Summary
A sharp market selloff linked to AI disruption fears has wiped out nearly US$1 trillion in software stock value within days, as investors worry that artificial intelligence is starting to replace core business models, not just hype future growth.
What’s Driving the Selloff
Unlike past AI pullbacks driven by valuation concerns, this rout is fuelled by real-world evidence that AI tools may soon displace entire categories of software jobs and services.

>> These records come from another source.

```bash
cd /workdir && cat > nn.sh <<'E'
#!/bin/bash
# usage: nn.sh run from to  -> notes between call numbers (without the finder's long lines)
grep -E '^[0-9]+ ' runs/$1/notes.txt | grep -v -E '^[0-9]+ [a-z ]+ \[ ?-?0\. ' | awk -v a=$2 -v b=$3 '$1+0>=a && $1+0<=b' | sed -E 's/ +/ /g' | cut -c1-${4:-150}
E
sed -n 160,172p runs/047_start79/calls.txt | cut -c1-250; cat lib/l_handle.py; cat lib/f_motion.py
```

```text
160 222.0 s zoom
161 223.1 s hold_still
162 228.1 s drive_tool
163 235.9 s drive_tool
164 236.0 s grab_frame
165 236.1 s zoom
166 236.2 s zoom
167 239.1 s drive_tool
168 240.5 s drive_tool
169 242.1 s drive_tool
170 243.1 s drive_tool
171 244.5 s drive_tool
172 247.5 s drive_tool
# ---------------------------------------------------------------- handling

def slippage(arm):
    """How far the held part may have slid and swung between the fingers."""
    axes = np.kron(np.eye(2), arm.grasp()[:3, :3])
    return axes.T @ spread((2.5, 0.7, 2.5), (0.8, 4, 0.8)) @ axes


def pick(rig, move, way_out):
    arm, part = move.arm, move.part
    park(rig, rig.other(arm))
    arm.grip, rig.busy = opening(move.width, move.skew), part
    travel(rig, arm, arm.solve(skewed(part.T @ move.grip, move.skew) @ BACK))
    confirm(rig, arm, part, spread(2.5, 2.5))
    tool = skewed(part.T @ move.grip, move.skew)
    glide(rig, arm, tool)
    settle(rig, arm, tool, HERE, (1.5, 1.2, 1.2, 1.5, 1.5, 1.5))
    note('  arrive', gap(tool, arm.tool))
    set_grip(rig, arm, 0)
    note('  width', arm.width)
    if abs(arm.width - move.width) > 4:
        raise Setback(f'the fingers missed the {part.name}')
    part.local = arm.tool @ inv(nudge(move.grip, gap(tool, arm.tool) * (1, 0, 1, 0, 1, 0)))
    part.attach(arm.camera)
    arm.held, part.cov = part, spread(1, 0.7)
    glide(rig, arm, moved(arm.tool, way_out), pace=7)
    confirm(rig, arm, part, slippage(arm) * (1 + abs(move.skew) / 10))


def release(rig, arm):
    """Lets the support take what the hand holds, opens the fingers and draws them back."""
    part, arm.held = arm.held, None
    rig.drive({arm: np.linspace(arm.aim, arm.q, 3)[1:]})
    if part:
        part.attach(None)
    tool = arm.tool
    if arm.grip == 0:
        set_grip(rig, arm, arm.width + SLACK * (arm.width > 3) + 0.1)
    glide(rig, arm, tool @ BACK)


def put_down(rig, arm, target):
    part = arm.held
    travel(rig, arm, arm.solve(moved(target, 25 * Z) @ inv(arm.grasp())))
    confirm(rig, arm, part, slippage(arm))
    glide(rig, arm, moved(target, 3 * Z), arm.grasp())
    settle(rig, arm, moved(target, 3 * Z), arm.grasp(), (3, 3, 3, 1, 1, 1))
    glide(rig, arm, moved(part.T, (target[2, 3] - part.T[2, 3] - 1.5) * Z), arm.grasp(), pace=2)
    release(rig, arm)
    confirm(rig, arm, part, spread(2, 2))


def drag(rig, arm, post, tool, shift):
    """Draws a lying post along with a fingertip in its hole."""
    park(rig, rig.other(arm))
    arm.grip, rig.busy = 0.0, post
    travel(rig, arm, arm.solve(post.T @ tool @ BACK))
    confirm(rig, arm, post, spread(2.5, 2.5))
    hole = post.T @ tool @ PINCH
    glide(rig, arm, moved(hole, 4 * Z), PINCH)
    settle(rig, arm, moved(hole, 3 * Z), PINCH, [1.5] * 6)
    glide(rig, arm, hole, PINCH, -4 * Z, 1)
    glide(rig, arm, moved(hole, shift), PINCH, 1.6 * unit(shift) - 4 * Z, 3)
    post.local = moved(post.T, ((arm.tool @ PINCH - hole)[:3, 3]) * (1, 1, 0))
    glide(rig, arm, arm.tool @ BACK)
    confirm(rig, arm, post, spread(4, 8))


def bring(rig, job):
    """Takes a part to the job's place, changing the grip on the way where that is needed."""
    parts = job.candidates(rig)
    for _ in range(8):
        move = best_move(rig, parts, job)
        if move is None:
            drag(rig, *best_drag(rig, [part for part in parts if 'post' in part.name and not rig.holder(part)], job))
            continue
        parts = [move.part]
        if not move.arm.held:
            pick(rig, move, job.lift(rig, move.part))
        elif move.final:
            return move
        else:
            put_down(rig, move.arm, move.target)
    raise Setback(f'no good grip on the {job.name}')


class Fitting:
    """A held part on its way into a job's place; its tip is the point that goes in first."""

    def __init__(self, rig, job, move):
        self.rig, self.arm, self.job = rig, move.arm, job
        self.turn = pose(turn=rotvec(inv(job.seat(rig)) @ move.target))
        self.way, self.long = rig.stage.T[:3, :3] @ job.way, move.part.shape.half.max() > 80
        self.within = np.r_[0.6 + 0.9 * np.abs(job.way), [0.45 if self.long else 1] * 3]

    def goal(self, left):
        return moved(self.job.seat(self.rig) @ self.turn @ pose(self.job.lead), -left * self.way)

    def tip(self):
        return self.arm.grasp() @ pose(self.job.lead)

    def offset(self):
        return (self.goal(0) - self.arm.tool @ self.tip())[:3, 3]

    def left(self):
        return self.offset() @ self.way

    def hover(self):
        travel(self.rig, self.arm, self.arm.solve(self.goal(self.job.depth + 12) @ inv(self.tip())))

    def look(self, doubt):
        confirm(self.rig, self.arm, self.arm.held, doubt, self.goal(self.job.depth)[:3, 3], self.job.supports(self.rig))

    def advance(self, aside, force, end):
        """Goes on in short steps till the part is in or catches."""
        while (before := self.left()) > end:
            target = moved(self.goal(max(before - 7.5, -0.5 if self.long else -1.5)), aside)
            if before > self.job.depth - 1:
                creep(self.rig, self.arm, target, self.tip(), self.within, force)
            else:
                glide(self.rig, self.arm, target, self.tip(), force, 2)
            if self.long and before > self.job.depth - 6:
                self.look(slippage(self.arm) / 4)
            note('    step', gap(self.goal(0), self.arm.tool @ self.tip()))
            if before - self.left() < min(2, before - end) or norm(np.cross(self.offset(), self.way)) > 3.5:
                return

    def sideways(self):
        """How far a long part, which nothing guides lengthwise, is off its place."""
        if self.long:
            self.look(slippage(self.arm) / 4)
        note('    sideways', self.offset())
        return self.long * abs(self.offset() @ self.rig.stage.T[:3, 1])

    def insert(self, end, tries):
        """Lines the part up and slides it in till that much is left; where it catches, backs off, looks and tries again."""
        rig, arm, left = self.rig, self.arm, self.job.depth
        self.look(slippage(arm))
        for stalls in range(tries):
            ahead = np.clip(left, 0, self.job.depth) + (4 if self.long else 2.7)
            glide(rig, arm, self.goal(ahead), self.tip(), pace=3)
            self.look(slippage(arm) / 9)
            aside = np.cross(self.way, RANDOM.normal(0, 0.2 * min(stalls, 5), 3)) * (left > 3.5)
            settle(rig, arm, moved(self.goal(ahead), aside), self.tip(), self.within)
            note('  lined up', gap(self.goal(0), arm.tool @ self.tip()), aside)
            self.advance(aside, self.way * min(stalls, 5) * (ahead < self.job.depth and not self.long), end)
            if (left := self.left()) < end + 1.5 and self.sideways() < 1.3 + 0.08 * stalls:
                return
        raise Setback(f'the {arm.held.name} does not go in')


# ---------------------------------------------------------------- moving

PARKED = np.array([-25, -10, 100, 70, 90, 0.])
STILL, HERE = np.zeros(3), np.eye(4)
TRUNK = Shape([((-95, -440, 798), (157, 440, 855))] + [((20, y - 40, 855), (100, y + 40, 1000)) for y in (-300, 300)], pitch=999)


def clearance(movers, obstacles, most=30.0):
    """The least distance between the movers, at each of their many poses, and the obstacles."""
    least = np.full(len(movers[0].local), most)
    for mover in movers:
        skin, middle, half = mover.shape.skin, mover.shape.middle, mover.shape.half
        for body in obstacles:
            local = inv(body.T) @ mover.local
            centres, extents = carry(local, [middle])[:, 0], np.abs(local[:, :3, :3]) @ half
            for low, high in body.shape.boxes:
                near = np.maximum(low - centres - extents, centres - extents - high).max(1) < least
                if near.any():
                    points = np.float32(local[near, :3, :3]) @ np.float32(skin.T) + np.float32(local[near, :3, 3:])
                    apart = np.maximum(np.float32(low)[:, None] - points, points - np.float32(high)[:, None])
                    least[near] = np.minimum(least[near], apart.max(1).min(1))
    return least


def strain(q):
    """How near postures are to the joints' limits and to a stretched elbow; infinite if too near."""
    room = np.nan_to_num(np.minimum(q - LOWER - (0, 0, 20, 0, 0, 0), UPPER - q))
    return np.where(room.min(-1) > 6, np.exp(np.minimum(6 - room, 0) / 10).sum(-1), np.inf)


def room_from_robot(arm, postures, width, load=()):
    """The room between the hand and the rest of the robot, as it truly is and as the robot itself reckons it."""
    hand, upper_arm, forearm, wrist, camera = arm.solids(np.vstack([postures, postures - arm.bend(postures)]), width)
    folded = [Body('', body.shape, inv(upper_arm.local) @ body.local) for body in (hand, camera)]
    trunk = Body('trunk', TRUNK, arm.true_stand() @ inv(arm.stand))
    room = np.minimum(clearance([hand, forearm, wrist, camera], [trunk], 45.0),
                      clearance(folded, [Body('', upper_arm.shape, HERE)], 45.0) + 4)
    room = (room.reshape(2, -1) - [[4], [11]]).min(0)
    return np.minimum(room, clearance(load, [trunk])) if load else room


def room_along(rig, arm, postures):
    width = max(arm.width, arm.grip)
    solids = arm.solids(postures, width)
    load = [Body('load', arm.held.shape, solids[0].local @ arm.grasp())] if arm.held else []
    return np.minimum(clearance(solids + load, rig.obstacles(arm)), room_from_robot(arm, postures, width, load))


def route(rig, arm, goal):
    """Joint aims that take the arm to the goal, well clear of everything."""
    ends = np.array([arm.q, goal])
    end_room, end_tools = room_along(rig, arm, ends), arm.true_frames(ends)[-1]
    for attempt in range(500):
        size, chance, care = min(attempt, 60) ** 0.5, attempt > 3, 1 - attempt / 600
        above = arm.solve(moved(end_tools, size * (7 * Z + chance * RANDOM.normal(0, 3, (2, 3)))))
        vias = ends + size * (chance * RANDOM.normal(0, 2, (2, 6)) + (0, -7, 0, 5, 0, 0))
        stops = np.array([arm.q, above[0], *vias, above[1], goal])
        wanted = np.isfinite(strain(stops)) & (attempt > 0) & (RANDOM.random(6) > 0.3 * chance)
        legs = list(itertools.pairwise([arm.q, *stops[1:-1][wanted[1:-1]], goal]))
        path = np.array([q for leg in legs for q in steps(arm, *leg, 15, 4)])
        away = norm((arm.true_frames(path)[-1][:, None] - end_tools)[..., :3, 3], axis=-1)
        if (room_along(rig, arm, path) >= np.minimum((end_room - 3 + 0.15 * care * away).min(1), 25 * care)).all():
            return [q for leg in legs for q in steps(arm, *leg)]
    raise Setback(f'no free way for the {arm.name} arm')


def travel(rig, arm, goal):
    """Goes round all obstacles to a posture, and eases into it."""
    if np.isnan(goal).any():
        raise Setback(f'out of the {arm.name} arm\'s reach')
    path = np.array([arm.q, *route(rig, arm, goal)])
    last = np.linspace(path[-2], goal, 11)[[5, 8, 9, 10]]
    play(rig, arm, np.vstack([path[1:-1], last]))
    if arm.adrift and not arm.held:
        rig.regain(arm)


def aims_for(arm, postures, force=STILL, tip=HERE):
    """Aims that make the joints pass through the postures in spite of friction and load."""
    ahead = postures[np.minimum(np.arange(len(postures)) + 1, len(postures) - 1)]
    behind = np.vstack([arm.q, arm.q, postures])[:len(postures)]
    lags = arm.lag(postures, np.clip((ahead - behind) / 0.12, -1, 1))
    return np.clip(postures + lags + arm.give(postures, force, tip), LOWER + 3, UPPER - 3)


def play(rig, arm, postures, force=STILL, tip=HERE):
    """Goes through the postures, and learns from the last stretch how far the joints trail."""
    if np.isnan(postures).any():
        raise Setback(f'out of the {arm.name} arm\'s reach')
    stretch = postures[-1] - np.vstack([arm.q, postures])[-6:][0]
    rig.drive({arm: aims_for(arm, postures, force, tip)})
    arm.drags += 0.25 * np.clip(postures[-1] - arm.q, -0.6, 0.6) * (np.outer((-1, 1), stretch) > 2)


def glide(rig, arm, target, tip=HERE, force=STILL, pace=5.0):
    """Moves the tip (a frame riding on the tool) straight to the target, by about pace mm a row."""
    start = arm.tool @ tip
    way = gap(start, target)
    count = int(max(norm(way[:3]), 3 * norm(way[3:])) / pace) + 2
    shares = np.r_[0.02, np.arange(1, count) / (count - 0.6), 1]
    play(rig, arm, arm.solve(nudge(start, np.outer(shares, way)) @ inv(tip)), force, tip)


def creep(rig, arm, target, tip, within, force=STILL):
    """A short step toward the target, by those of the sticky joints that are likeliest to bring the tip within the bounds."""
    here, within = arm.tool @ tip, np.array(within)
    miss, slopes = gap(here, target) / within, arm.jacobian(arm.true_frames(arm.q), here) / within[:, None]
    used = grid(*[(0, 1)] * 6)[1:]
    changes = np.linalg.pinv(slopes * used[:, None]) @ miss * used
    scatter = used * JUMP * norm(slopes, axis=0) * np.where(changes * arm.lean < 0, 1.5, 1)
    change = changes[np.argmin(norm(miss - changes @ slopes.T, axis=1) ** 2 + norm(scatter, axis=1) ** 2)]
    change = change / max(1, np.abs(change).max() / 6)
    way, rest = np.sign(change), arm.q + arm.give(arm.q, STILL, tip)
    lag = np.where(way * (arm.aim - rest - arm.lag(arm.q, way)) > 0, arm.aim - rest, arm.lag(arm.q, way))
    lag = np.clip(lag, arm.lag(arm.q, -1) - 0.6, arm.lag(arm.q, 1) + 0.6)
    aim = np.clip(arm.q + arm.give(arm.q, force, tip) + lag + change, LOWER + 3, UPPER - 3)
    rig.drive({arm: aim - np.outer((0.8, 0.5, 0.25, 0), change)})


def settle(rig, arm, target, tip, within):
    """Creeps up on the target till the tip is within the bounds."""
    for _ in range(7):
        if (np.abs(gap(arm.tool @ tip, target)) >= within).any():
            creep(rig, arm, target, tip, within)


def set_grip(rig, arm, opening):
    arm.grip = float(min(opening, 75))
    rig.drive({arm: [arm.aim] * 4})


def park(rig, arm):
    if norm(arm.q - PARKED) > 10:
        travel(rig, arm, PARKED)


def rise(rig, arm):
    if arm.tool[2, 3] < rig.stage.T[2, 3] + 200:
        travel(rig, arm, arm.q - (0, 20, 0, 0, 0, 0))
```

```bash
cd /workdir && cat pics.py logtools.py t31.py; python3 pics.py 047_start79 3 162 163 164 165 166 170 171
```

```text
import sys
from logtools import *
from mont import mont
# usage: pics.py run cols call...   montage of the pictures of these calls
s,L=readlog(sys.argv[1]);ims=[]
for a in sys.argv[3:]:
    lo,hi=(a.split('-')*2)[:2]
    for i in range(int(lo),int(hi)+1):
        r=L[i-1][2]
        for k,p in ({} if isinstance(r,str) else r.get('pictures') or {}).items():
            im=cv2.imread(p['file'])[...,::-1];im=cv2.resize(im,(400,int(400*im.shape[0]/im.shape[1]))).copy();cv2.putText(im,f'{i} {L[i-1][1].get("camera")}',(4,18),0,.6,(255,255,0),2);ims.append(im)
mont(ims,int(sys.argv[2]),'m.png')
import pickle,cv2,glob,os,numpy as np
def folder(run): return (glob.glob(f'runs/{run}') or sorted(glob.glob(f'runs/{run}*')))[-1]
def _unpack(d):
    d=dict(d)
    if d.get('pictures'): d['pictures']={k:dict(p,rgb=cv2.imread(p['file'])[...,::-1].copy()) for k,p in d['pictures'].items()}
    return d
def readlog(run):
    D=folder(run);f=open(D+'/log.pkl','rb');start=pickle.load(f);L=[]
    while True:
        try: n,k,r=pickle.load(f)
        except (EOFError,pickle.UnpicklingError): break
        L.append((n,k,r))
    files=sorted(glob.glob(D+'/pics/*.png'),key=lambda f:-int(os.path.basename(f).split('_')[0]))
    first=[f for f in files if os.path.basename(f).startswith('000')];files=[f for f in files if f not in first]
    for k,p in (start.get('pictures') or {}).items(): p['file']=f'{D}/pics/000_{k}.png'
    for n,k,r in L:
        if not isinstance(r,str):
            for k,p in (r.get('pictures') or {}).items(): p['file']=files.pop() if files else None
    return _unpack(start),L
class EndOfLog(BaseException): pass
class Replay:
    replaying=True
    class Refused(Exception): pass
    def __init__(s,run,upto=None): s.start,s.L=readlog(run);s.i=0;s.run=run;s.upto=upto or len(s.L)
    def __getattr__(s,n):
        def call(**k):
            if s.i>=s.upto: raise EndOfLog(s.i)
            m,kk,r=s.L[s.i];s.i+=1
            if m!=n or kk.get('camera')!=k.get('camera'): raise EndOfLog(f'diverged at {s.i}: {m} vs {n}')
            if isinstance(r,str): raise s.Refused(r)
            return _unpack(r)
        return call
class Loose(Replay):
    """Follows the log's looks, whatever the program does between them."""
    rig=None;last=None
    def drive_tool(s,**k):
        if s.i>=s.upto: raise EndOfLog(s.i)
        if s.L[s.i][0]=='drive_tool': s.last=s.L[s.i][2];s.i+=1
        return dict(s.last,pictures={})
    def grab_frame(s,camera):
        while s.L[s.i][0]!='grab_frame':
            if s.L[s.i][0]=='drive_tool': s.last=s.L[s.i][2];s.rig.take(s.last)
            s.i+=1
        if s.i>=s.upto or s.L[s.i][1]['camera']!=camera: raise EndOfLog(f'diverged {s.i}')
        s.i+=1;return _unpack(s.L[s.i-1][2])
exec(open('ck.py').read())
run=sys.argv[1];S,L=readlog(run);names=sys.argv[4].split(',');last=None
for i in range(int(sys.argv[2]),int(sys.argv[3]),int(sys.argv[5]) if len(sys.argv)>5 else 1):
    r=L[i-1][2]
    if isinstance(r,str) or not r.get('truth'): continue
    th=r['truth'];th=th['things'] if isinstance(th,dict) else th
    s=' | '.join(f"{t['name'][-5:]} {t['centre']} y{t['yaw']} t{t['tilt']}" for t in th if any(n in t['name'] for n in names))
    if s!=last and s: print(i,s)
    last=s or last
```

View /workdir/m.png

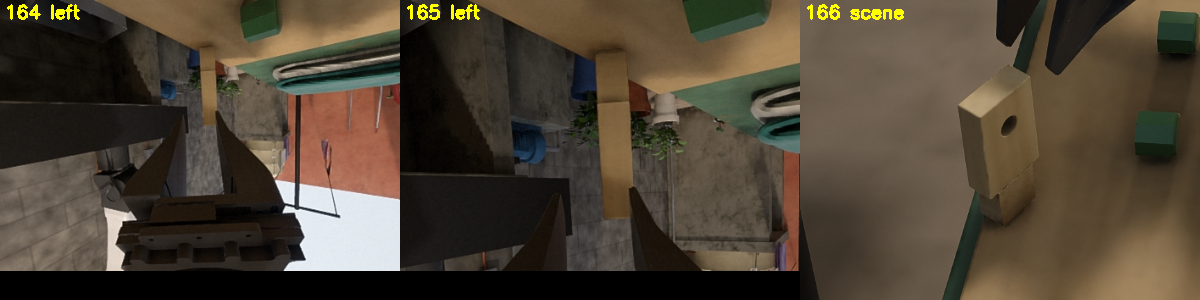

The trigger was Anthropic’s launch of an AI legal tool, which reignited fears that AI could rapidly move beyond coding into legal, sales, marketing, and finance functions.
Key Market Impacts
Nearly US$1 trillion wiped out from software stocks tracked by an iShares ETF in just seven days
Software stocks at the epicentre, but selling has spread to hardware, services, lenders, and private equity
Over US$17.7bn of US tech loans now trade at distressed levels
Global spillover hits UK and Indian IT giants like LSEG, Tata Consultancy Services, and Infosys
Even AI “Winners” Are Feeling the Heat
Alphabet warned AI capital spending will rise further
Arm Holdings issued weaker-than-expected revenue guidance
Microsoft revealed just 15 million paid Copilot users, a small fraction of its total user base
These signs have raised doubts about how fast AI investments can translate into meaningful revenue.
Why Investors Are Nervous
AI is no longer theoretical — investors see early signs of actual business displacement
Fear that AI-native firms may outpace incumbents in innovation
Selling has become self-reinforcing, as falling prices trigger momentum-driven exits
As one strategist put it: “We started selling software — now we’re selling everything.”
Big Picture
Markets are entering a re-pricing phase, trying to sort out AI winners vs losers much earlier than expected. While most software companies haven’t yet missed earnings, confidence in long-term moats is weakening fast.
This may be the first true stress test of AI’s impact on traditional tech business models.